Devising strategies to generate superior
performance has been a major focus among management, consultant’s
etc. However, the article points out that good strategy are not
enough. Many times, companies’ strategies fail, not because the
strategies are not good ones, but rather implementation is a
top-down, financially driven and tactical approach. Some statistics
given in the article include:
·
Only 25% of managers have incentives linked
to strategy
·
60% of organizations do not link budgets to
strategy
·
85% of executive teams spend less than one
hour per month discussing strategy
The Balanced Scorecard Collaborative is an
essential element to have to examine and pinpoint an area to observe
in detail, but it should not and can not be the only tool an
organization uses to evaluate their organizational issues or create
their organizational strategies. One should also examine key
financials (balance sheet, cash flow statement, ROA, ROE, etc.),
operation standards, workforce and many other elements that comprise
the organization
Balanced Scorecard
Collaborative Planning and Performance Management: The Balanced Scorecard Collaborative
Planning and Forecasting blueprint integrates a company's strategy
definition and planning process with that of its partner, with
respect to both sourcing and sales/distribution. The scenario
consists of two cycles: The first one covers strategic planning and
strategy modeling, and takes place every three or six months. The
second one covers operative planning and rolling forecasting, and
takes place on a monthly basis.
In the strategic cycle, the company makes a
proposal for a collaborative strategy between the sourcing partner,
the sales/distribution partner and itself. This proposal is modeled
in a Balanced Scorecard and is sent by e-mail to the partners. This
e-mail includes a link to the SAP SEM system where the Balanced
Scorecard Collaborative runs. This ensures that the partners can
give their feedback directly and change data online. All
participants then meet at the company's site in a Management Cockpit
Room to discuss and finalize the definition of the strategy and the
Balanced Scorecard, including strategic objectives and measures.

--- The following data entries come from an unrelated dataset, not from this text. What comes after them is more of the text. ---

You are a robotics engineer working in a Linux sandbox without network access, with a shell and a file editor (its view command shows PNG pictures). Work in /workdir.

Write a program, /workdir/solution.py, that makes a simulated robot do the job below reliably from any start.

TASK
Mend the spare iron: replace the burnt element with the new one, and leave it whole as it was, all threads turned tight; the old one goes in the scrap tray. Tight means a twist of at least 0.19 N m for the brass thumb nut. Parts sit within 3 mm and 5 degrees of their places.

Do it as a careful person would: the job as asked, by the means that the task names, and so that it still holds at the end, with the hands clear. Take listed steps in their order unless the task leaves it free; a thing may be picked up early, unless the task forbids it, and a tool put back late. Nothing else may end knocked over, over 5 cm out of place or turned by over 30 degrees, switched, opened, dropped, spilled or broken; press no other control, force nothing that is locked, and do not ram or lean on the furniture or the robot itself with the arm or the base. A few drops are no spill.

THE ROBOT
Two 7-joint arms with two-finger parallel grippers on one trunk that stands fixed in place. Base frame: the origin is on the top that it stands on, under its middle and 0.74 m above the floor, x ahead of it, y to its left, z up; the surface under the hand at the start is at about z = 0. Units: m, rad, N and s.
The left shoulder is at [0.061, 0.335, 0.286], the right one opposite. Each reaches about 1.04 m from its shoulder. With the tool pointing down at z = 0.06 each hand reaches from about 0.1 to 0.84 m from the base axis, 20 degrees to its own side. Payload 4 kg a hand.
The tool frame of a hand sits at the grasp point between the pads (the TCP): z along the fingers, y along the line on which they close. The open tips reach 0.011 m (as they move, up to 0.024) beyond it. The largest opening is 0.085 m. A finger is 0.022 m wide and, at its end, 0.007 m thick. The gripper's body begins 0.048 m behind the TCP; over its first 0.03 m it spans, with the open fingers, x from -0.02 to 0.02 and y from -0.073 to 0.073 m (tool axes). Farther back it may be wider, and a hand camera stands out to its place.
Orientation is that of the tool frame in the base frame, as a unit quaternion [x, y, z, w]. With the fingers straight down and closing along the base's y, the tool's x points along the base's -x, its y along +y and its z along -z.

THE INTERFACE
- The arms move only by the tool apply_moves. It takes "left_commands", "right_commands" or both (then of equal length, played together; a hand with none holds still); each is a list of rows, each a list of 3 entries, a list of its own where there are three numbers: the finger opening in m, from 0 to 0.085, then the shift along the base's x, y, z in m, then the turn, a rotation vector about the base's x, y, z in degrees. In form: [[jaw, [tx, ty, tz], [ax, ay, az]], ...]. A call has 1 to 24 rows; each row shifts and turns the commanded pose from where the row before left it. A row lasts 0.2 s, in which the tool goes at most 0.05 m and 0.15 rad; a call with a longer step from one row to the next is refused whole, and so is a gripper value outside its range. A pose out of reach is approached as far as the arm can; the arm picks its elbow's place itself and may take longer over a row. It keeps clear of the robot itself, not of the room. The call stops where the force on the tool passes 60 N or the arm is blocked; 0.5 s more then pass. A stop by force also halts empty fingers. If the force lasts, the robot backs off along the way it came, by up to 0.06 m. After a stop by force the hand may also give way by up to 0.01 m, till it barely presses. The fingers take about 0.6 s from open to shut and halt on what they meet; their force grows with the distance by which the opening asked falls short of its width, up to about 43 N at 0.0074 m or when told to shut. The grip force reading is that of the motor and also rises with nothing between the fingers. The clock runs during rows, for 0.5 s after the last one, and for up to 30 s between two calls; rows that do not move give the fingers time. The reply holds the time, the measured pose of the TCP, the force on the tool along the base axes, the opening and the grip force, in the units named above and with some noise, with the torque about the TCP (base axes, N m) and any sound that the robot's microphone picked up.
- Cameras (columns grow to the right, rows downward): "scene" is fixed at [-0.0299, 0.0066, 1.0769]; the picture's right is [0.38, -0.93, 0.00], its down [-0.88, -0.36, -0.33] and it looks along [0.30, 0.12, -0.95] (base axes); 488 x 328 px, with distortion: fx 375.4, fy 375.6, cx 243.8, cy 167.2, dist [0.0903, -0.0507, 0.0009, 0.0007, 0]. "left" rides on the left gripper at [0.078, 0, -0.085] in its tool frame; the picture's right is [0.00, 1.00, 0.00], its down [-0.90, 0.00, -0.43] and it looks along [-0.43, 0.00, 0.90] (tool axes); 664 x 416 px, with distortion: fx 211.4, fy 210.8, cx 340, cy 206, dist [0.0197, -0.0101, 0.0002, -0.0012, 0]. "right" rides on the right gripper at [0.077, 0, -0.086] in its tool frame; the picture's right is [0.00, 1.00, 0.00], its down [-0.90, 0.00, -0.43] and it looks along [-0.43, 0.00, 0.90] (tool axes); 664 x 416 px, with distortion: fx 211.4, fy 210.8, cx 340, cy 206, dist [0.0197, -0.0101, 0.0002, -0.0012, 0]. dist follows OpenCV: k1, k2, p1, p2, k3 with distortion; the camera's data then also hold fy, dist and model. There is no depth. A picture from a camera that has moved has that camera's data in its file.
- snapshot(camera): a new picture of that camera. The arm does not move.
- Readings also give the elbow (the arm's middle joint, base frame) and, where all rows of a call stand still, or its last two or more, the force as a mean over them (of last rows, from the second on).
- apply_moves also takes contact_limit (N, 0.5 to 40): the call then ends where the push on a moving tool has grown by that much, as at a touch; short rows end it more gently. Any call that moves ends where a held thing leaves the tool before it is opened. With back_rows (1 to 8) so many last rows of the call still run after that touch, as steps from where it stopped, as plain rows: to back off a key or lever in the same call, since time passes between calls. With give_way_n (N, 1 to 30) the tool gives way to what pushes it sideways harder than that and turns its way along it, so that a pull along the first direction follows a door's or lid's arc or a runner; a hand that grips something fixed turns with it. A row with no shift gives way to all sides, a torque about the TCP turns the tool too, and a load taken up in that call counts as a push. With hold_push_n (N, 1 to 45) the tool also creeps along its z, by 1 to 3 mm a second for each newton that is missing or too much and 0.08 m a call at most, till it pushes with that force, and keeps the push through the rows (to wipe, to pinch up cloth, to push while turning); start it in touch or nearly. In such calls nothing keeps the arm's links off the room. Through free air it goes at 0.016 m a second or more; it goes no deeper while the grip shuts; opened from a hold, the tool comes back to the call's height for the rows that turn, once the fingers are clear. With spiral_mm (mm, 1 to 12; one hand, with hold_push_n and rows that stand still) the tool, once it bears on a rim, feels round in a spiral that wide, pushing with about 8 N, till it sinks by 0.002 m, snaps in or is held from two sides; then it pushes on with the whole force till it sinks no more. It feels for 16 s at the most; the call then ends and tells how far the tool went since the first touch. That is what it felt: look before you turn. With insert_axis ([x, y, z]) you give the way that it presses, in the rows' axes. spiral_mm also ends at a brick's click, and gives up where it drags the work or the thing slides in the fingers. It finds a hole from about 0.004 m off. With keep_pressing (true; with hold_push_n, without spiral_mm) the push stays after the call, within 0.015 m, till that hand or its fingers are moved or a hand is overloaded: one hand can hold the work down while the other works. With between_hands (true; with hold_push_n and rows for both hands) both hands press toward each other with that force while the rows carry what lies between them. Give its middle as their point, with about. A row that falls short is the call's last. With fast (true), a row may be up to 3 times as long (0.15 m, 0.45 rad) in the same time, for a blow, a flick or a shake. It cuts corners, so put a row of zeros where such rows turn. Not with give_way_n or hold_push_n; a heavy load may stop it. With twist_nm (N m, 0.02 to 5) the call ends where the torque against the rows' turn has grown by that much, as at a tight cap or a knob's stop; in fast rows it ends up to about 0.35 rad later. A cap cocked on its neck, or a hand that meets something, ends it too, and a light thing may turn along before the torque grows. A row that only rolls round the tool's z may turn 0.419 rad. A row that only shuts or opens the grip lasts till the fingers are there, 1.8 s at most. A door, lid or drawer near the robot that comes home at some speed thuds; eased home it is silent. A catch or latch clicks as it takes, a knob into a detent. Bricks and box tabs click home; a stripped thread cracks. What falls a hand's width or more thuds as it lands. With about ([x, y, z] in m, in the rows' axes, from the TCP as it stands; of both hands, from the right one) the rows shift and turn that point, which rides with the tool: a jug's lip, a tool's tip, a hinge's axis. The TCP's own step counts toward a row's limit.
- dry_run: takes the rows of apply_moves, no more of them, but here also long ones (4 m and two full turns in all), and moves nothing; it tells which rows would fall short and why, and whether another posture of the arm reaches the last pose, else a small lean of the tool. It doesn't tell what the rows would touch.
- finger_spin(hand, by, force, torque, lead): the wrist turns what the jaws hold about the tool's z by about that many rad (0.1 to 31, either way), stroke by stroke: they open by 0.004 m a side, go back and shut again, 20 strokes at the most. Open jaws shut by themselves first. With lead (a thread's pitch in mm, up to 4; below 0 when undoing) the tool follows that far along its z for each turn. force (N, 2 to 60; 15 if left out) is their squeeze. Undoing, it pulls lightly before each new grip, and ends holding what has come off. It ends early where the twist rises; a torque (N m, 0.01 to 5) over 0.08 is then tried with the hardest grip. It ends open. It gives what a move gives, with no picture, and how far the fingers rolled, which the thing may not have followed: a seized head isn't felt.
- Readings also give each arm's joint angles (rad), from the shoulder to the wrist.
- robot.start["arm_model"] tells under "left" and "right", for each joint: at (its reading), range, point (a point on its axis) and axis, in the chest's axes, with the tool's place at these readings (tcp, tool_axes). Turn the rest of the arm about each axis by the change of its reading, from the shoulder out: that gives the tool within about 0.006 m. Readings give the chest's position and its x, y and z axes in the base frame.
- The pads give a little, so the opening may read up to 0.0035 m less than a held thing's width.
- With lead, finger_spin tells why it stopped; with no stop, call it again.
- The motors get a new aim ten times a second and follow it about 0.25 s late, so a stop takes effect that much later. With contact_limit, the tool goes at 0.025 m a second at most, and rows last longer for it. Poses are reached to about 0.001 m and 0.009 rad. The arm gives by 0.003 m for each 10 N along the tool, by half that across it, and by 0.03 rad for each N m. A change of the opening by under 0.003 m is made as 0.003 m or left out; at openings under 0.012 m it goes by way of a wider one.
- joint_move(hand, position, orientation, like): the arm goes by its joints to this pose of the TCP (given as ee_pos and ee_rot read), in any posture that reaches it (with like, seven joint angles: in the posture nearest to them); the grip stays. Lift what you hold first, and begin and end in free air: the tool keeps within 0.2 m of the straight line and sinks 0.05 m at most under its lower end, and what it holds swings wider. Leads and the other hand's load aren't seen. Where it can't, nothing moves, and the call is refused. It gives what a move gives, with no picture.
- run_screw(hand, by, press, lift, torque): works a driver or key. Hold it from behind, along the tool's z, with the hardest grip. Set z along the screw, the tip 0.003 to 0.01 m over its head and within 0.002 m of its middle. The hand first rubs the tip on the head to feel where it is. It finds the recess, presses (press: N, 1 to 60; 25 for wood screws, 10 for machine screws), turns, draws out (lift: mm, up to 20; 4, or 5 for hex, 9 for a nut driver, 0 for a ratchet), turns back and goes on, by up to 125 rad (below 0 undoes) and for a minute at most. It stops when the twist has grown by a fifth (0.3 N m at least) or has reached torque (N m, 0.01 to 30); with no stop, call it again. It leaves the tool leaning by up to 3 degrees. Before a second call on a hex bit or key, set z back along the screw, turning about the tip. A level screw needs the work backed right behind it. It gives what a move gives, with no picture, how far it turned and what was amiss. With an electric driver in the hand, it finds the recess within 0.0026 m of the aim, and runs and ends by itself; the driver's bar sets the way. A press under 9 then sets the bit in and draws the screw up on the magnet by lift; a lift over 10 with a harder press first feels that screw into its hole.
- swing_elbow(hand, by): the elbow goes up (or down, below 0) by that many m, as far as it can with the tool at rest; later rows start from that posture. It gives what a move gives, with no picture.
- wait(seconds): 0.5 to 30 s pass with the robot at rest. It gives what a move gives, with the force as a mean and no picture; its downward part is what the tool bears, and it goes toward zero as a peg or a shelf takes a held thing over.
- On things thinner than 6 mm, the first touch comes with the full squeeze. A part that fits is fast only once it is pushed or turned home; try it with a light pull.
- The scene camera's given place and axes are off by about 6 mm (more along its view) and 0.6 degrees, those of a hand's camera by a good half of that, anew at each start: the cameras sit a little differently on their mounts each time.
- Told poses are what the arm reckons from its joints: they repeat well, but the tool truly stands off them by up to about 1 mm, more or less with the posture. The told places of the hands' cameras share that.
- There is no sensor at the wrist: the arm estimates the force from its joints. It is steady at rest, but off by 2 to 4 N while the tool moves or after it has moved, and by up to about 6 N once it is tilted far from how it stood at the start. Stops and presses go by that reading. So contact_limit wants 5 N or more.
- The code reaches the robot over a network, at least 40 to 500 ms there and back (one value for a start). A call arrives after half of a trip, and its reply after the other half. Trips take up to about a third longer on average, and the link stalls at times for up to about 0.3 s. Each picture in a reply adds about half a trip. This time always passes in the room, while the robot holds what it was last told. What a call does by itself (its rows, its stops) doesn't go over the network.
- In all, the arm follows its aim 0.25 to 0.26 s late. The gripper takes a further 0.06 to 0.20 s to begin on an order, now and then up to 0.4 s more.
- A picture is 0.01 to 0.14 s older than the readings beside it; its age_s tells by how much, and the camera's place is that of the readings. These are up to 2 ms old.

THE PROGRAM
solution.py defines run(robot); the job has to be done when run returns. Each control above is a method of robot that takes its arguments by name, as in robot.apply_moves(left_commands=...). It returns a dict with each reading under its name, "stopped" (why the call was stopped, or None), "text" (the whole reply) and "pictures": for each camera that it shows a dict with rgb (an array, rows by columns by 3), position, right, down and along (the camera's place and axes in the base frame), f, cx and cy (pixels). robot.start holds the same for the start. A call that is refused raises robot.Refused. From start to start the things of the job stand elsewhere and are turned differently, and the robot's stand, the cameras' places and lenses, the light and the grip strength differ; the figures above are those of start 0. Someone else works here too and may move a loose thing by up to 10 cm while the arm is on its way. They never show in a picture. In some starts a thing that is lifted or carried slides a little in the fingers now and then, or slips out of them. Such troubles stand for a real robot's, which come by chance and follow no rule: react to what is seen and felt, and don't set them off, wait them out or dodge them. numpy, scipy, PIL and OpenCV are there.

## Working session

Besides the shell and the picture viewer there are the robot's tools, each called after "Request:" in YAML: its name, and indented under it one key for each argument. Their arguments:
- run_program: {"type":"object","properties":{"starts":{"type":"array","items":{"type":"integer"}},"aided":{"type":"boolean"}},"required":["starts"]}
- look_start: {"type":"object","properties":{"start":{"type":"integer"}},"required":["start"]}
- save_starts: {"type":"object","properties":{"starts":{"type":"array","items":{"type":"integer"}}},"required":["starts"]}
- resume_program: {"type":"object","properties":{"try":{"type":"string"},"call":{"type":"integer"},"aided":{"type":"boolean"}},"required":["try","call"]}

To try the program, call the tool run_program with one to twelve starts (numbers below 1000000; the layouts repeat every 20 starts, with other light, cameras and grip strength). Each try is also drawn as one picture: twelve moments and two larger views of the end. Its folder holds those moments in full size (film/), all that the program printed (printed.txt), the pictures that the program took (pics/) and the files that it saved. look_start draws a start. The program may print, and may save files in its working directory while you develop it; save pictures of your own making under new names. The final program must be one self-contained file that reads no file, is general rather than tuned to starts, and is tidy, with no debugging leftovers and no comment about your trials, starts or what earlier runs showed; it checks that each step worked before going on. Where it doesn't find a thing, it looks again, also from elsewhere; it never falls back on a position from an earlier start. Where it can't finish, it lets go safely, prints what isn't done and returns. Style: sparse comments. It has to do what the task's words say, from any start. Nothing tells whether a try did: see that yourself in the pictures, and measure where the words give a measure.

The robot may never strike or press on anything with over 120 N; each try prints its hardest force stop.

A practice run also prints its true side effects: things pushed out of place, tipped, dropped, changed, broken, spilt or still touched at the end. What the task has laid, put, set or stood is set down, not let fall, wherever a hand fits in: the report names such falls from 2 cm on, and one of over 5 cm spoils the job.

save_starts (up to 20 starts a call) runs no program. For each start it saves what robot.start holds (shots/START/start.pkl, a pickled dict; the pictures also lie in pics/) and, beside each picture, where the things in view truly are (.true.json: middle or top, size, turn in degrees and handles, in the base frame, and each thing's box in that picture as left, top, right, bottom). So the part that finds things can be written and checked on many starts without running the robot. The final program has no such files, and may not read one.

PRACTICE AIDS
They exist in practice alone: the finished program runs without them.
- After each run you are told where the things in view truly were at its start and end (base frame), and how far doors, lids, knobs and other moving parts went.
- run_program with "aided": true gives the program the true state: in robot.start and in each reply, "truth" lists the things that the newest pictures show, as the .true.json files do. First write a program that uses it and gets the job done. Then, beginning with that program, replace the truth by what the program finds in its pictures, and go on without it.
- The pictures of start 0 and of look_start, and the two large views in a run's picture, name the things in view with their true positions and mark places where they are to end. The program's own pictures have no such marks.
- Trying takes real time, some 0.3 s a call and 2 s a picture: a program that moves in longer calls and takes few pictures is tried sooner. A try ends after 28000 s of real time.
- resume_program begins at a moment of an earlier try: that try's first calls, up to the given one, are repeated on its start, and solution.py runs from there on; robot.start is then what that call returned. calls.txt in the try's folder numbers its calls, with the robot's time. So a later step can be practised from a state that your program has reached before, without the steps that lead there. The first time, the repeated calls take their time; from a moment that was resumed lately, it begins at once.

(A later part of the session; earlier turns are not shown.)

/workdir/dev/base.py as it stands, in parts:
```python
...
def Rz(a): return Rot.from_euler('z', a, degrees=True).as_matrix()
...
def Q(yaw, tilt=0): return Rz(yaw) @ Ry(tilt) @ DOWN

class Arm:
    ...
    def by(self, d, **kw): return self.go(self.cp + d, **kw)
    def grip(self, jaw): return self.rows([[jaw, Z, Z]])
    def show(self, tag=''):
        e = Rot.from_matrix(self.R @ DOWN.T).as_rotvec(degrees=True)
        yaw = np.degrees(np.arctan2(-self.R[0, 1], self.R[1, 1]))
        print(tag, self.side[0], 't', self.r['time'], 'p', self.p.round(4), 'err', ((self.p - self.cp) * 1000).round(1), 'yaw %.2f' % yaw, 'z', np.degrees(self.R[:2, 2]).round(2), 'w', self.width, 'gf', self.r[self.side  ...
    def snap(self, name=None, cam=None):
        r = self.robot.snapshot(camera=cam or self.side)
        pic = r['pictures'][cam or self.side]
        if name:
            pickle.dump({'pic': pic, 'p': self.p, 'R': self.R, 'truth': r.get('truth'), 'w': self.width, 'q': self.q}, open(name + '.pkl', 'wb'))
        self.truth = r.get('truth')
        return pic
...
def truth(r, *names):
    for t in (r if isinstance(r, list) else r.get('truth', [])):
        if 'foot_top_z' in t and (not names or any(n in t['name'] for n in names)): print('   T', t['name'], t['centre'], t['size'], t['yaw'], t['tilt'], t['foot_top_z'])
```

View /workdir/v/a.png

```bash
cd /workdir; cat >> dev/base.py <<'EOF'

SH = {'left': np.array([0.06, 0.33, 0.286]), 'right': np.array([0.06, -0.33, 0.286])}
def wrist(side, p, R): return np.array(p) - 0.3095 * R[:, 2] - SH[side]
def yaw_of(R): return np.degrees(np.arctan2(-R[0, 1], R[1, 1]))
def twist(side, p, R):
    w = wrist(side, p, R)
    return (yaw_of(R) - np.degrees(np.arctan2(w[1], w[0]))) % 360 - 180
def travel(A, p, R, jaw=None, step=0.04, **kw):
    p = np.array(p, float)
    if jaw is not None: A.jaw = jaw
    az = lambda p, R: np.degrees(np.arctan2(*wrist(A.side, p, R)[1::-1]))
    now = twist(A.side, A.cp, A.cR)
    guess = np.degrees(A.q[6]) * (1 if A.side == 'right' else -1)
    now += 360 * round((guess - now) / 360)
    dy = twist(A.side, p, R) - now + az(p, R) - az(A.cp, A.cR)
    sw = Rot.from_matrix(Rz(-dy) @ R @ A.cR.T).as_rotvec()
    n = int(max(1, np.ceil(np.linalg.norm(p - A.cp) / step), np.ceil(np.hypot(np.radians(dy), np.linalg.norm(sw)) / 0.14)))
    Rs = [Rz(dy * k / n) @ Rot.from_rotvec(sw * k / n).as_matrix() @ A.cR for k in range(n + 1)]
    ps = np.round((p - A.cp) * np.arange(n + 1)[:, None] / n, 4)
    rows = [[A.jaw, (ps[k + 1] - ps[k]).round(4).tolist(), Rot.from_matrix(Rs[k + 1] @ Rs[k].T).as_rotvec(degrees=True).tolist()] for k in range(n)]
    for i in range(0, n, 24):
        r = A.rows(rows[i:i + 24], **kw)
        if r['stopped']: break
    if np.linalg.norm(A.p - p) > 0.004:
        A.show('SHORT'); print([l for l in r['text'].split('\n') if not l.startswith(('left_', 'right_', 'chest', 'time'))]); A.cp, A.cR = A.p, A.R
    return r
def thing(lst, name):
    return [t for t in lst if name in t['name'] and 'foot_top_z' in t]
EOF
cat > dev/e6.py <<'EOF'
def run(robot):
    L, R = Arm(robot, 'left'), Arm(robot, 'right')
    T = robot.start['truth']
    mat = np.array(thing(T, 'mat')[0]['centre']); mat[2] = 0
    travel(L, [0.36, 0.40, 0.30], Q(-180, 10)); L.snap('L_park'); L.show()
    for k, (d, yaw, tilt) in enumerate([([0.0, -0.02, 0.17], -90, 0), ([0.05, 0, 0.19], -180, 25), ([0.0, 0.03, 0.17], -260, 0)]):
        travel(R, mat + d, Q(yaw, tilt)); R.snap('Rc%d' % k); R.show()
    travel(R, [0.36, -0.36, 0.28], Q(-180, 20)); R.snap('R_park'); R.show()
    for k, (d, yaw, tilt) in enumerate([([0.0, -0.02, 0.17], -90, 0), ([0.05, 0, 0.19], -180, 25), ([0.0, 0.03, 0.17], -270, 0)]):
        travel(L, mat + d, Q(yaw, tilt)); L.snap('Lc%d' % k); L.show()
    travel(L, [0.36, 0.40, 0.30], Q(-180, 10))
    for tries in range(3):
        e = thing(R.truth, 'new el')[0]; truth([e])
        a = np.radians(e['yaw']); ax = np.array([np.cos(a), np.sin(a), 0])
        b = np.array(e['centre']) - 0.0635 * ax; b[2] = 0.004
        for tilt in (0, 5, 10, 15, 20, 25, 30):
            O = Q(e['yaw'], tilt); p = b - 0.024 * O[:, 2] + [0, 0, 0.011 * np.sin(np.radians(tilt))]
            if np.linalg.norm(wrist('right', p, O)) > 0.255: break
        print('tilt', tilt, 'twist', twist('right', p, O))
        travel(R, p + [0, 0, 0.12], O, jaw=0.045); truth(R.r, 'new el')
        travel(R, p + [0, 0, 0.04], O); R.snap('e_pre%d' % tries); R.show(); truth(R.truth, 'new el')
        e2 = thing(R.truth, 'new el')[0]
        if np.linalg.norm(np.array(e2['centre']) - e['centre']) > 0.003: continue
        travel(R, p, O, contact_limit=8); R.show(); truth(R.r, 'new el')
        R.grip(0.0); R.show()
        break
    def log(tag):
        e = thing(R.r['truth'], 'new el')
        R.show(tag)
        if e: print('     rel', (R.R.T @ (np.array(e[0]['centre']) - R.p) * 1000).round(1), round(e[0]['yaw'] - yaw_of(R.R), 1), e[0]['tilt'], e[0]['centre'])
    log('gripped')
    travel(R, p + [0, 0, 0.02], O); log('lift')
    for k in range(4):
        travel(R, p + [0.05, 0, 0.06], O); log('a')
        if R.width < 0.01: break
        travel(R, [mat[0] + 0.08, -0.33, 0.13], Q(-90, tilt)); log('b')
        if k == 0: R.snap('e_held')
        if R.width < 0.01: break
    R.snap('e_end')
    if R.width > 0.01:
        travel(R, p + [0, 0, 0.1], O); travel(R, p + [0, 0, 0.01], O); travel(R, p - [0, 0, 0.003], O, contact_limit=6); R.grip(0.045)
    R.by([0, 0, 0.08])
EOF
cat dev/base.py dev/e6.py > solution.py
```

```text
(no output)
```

They also agree on a strategic plan, quantify targets for several
measures, and cascade the Balanced Scorecard into three individual
scorecards for each participant.
In the Balanced Scorecard Collaborative
operative planning and forecasting cycle, every participant collects
market data and speaks to their partners. For example, the partner
responsible for distribution discusses plan data and sends a
planning sheet to the retailers for their input. Partners
responsible for sourcing must discuss plan data with manufacturers
in order to get information about their capacities.
As a result of these discussions and feedback
sessions, an operative plan is drawn up. Once again all participants
meet in the Management Cockpit Room to finalize and agree on this
operational plan. Furthermore, they compare the strategic plan with
the operational plan and make sure that the two are in line with one
another. In the next step, actual data is collected and consolidated
in the consolidation engine. This consolidated data can be compared
in the Corporate Performance Monitor/ Balanced Scorecard
Collaborative, and action must be taken if there is any deviation.
This cycle occurs on a monthly basis and, every three months, the
operational plan is compared with the strategic
plan.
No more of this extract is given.